Given the low recruitment rates due to administrative workflow, feasibility could be increased by a computer system allowing the identification of eligible patients based on clinical characteristics with information automatically relayed to research staff. Furthermore, the recruitment strategy should emphasize the benefits of exercise and reassure that exercises will not further damage the patient’s joints [61].

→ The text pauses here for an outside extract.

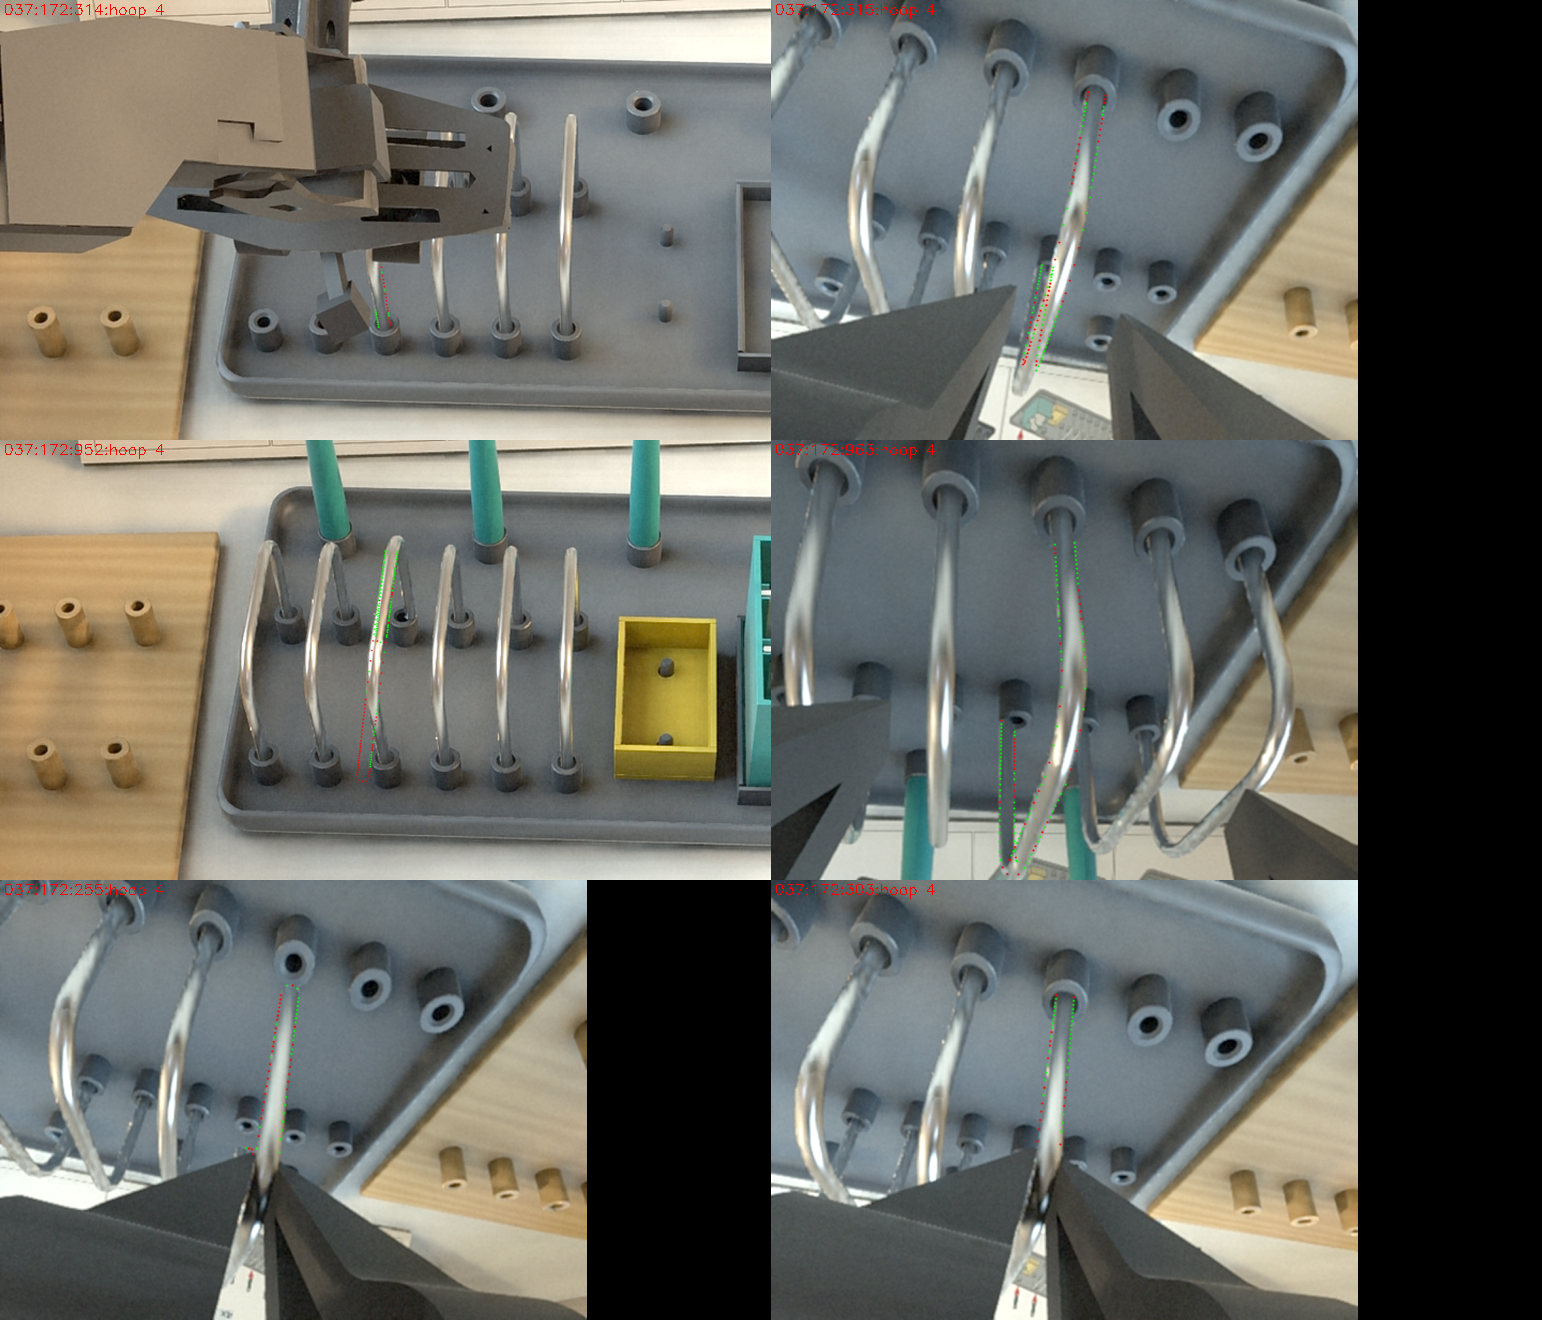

Another direction to improve feasibility is to adapt the preoperative rehabilitation program to a telerehabilitation program to ease the burden on the site and patients. Telerehabilitation provides the opportunity for patients to follow their rehabilitation at a distance by connecting the patient to a rehabilitation provider through video technology. The results of a meta-analysis evaluating the effect of telerehabilitation following JA show equivalent efficacy between onsite rehabilitation and telerehabilitation [63]. Furthermore, a study assessing the feasibility of a telerehabilitation program and in-person prerehabilitation program compared to usual care for JA patients found that while patients reported a high level of satisfaction towards the telerehabilitation program, there were no significant differences reported in outcome measures between the groups [64]. All outcome measures, including performance-based measures, could also be completed via telerehabilitation. However, more studies are needed to investigate feasibility and reliability.

Limitations

Our study has limitations to consider. First, an audit of orthopedic surgeon recruitment was completed to evaluate the recruitment strategy of the pilot study, but the quantification of eligible patients missed by surgeons was not documented. Second, one participant in the intervention group did not complete the pre-surgery assessment, but the reason was not documented. The following limitations have no impact on a pilot RCT, but would be applicable in a future larger-scale RCT. Since the validity of the TUG has been established in older patients, having an age recruitment criterion of 18 years and older could be problematic if a substantial number of very young patients were recruited. However, the age distribution of the recruited sample was similar to patients typically receiving elective arthroplasty [65]. Because of the nature of the intervention, participants were not blinded to study allocation, which could influence study outcomes. Moreover, adherence to the preoperative strengthening exercise program was not assessed in this pilot study, since the intention to treat was applied.

Conclusion

This pilot randomized controlled trial of a preoperative strengthening exercise program for patients undergoing hip or knee arthroplasty demonstrated to not be feasible in its current form at our clinical site due to the low recruitment rates and high loss to follow-up. Future investigations into a modified intervention via telerehabilitation should be explored.